Theology of the Body, Topless Picnics, and the Message Our Body Sends

Theology of the Body, Topless Picnics, and the Message Our Body Sends July 29, 2016

Theology of the Body, Topless Picnics, and the Message Our Body Sends
Theology of the Body, Topless Picnics, and the Message Our Body Sends

So the fine fellows over at Mountain Catholic are running my thoughts rn on topless picnics, art, St. JPII’s Theology of the Body, and all sorts of fun things today. You should check those thoughts out! And if you aren’t sold, here’s a tease:

So, women and men are pretty different in many ways and very similar in others. As someone reading a Catholic think site on the internet, you probably realized this at some point in your life. I think for me, that moment came shortly after a growth spurt during a 7th grade cotillion ball. I realized that my waltz partner was not exactly at eye level with me any more. Men and women tend to have some pretty key differences that follow on that whole male/female division thing.

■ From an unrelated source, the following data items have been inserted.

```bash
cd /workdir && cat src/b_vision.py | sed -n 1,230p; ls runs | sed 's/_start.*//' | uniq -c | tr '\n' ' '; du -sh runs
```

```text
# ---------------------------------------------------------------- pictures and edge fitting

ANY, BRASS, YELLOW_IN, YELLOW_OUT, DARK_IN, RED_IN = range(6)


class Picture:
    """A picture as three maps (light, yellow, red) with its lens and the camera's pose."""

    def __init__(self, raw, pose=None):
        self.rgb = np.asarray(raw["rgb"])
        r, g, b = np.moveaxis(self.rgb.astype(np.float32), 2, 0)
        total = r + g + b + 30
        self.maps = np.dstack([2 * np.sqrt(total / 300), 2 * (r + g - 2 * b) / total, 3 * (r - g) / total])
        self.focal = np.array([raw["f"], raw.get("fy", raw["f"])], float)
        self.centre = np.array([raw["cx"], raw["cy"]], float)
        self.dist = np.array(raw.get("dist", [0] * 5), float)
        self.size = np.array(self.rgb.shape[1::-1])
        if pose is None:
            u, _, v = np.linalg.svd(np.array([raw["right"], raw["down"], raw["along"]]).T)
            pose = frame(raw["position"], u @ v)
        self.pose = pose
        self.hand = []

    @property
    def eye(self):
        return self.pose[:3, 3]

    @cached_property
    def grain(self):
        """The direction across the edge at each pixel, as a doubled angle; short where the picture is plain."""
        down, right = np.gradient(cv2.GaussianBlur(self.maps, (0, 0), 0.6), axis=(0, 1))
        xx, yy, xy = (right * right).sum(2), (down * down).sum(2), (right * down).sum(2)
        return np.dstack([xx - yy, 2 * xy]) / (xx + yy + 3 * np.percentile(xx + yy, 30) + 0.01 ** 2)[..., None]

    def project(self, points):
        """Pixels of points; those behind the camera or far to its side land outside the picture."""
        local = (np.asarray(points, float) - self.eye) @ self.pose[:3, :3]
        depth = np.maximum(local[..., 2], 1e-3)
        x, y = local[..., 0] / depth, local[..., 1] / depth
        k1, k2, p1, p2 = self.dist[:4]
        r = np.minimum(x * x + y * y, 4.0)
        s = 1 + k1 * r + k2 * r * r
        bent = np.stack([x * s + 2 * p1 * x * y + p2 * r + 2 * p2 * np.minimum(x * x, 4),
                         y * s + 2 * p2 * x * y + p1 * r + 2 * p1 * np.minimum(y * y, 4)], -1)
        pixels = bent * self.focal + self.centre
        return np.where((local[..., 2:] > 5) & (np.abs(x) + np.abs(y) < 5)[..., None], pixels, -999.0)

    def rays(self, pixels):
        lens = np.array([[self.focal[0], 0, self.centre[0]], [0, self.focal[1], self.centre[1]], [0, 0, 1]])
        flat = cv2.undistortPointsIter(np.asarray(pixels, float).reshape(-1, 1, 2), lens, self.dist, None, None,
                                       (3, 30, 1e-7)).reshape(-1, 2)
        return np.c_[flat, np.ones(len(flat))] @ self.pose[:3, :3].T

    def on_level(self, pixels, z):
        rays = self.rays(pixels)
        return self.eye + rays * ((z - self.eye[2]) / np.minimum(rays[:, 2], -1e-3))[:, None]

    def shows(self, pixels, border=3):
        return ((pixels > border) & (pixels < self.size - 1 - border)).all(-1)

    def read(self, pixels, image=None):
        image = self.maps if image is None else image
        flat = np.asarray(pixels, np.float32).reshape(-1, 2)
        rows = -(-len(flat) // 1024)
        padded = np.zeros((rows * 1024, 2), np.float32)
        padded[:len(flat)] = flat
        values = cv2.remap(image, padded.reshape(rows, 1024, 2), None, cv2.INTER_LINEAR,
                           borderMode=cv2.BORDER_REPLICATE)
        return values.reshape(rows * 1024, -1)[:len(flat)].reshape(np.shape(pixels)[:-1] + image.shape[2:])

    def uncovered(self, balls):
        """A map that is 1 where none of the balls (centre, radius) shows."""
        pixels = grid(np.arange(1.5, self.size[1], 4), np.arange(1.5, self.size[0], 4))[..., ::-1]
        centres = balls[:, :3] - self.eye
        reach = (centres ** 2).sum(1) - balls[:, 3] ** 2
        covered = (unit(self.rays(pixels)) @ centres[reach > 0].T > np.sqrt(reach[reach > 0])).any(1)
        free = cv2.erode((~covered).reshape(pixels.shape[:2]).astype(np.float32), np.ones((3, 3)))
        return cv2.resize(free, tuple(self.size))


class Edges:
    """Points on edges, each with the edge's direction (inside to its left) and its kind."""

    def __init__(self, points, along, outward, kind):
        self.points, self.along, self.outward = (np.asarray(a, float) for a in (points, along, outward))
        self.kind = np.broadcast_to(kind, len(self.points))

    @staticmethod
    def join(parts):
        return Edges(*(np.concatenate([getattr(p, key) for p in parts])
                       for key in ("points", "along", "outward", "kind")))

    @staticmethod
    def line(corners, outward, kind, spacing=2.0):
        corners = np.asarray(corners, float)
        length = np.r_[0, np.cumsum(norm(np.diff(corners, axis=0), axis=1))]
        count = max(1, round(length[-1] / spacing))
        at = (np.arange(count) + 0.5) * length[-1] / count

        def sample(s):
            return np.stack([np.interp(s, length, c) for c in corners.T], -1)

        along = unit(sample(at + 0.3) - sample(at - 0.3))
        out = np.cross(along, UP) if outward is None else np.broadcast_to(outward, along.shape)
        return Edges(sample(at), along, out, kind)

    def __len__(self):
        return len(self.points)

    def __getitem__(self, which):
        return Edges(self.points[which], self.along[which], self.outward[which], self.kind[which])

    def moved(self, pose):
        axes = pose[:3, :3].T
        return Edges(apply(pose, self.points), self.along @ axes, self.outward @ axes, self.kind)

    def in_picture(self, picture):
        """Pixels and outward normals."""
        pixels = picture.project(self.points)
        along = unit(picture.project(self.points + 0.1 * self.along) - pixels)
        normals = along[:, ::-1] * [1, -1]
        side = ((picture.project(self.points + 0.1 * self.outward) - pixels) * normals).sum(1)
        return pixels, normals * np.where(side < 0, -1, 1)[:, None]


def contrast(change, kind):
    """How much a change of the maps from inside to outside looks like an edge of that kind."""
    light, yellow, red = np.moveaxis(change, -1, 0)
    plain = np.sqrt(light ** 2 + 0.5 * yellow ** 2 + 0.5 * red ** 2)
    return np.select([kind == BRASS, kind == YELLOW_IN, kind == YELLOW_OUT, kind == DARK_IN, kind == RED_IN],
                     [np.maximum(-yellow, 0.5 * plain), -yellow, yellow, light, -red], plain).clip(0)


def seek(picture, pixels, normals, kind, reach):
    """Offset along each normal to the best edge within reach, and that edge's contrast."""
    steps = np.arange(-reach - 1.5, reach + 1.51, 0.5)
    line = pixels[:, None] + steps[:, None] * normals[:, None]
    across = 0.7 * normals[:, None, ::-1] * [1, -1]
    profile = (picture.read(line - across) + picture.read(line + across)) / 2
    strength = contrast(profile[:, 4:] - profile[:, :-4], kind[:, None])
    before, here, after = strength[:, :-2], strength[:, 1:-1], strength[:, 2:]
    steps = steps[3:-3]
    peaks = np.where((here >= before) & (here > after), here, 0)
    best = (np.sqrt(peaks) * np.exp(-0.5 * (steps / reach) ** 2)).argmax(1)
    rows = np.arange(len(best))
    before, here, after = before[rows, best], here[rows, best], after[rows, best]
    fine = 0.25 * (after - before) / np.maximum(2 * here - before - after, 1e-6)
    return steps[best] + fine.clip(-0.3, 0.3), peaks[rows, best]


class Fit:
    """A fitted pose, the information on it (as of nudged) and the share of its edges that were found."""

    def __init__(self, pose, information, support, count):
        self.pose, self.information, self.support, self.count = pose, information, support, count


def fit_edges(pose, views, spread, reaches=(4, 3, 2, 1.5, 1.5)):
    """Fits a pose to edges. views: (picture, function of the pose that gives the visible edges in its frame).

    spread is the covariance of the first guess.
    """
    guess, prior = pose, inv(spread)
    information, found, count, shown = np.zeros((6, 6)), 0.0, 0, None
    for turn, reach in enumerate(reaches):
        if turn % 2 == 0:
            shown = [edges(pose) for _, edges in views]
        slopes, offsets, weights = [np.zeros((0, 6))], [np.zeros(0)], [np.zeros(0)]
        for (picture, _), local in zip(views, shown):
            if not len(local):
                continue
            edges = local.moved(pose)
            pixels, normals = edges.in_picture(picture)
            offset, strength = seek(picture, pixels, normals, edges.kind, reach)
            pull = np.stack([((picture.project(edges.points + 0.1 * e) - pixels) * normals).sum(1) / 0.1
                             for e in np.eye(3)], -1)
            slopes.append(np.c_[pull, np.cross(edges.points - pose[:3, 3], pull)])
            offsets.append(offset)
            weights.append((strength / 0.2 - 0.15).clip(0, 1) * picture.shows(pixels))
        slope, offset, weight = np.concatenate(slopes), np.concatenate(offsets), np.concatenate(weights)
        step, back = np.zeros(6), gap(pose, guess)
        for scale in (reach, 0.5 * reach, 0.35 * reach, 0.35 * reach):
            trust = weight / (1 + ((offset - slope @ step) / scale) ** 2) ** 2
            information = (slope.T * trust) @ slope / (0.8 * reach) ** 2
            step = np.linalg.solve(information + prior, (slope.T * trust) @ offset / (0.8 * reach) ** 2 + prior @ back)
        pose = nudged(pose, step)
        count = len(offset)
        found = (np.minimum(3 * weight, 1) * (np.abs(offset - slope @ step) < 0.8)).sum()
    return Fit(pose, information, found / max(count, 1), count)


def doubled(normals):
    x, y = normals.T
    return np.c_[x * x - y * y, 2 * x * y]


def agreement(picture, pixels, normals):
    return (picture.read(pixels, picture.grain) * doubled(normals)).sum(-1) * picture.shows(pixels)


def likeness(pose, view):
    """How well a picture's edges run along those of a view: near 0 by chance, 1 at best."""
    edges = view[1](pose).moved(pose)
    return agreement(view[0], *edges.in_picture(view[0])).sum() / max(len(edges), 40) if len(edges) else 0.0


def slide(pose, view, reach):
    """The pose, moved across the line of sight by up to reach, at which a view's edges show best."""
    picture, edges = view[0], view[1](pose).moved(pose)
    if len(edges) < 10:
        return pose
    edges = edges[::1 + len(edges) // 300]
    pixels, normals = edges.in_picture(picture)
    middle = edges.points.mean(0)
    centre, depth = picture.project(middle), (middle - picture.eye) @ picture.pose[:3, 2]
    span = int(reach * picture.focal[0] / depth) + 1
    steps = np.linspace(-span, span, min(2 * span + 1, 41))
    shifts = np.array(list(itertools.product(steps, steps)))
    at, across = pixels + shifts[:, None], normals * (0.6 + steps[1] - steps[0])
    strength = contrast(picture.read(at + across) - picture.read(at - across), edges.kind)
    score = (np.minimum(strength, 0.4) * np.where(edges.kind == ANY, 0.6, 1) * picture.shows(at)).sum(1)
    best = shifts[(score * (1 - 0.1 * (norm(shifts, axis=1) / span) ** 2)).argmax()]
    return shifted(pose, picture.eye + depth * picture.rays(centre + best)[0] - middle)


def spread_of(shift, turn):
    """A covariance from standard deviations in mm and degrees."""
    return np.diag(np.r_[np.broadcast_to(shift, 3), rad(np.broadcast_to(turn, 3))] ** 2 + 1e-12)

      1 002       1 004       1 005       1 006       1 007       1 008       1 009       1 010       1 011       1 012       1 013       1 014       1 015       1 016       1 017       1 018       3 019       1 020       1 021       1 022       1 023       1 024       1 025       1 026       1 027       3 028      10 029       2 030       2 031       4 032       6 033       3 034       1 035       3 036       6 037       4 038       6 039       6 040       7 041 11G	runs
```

Now, I’m also a Californian, so I’m pretty lax about some stuff. You want to wear a burkini? Go for it. Want to show off your spin class and juice detox abs? I’m jealous and kind of numb to it honestly. You want to breastfeed and keep talking to me? I’m flattered you think so well of our friendship. You want to go start a nudist intentional community with your housemates, live in tiny homes, and raise alpaca? That’s a thing you can do with your life, and hey, it’s not a pot dispensary, so there’s that.

But for all that, I do think it’s worth remembering that what you do with your body sends a message, because we are not ghosts in a machine. We are humans, body and soul. What we say with the body, and how we say it, matters. Because, communication. So with this preface, let’s talk about the whole topless picnic think going down in Helena. By which I mean, let’s talk about what a woman’s body can communicate.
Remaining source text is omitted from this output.